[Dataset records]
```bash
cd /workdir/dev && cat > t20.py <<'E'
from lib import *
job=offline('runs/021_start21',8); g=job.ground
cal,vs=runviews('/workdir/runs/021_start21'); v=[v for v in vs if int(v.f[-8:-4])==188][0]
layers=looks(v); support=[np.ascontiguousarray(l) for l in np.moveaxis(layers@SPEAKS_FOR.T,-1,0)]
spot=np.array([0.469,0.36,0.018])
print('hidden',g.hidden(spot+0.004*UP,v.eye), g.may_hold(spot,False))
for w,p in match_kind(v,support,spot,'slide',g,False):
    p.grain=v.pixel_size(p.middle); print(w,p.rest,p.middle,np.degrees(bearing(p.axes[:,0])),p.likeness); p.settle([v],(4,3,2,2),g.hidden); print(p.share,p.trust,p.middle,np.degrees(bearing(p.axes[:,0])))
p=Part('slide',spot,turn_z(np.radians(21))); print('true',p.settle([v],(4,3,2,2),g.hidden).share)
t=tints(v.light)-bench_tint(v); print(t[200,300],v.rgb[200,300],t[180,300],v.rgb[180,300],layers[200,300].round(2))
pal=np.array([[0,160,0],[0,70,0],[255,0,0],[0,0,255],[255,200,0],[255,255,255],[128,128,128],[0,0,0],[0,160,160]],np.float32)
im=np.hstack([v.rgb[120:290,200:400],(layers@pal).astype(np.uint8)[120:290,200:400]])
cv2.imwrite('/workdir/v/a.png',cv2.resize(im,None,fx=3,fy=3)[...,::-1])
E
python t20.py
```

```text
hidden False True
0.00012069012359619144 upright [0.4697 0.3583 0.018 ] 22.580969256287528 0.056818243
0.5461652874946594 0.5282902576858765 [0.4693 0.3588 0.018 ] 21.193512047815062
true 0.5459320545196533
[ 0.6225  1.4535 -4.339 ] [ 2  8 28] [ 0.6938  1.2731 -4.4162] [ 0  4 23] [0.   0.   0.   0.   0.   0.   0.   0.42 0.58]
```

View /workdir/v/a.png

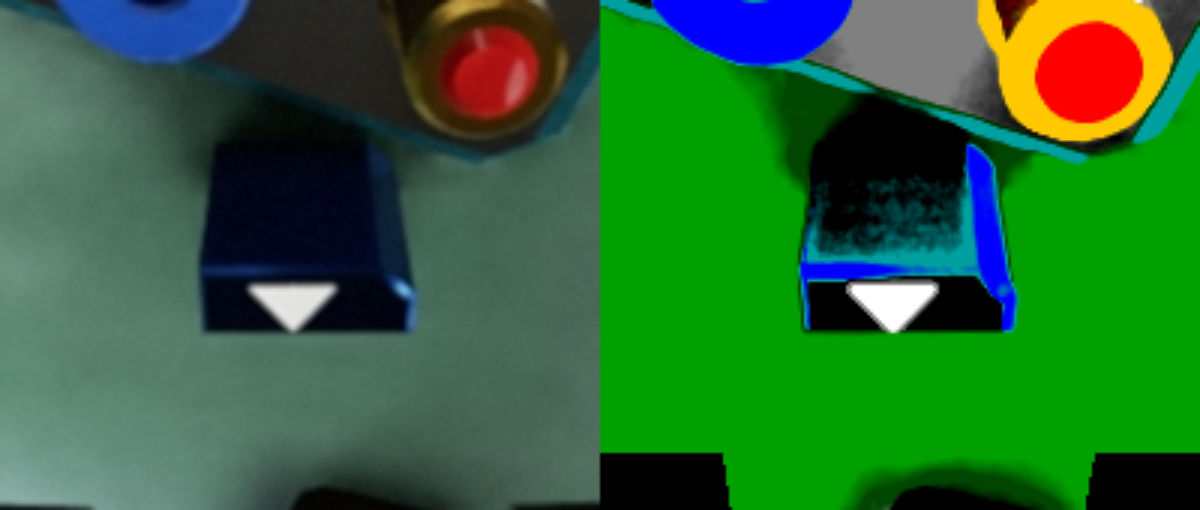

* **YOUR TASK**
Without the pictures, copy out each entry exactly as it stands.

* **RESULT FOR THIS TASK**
```bash
cd /workdir/dev && cat > t20.py <<'E'
from lib import *
job=offline('runs/021_start21',8); g=job.ground
cal,vs=runviews('/workdir/runs/021_start21'); v=[v for v in vs if int(v.f[-8:-4])==188][0]
layers=looks(v); support=[np.ascontiguousarray(l) for l in np.moveaxis(layers@SPEAKS_FOR.T,-1,0)]
spot=np.array([0.469,0.36,0.018])
print('hidden',g.hidden(spot+0.004*UP,v.eye), g.may_hold(spot,False))
for w,p in match_kind(v,support,spot,'slide',g,False):
    p.grain=v.pixel_size(p.middle); print(w,p.rest,p.middle,np.degrees(bearing(p.axes[:,0])),p.likeness); p.settle([v],(4,3,2,2),g.hidden); print(p.share,p.trust,p.middle,np.degrees(bearing(p.axes[:,0])))
p=Part('slide',spot,turn_z(np.radians(21))); print('true',p.settle([v],(4,3,2,2),g.hidden).share)
t=tints(v.light)-bench_tint(v); print(t[200,300],v.rgb[200,300],t[180,300],v.rgb[180,300],layers[200,300].round(2))
pal=np.array([[0,160,0],[0,70,0],[255,0,0],[0,0,255],[255,200,0],[255,255,255],[128,128,128],[0,0,0],[0,160,160]],np.float32)
im=np.hstack([v.rgb[120:290,200:400],(layers@pal).astype(np.uint8)[120:290,200:400]])
cv2.imwrite('/workdir/v/a.png',cv2.resize(im,None,fx=3,fy=3)[...,::-1])
E
python t20.py
```

```text
hidden False True
0.00012069012359619144 upright [0.4697 0.3583 0.018 ] 22.580969256287528 0.056818243
0.5461652874946594 0.5282902576858765 [0.4693 0.3588 0.018 ] 21.193512047815062
true 0.5459320545196533
[ 0.6225  1.4535 -4.339 ] [ 2  8 28] [ 0.6938  1.2731 -4.4162] [ 0  4 23] [0.   0.   0.   0.   0.   0.   0.   0.42 0.58]
```

View /workdir/v/a.png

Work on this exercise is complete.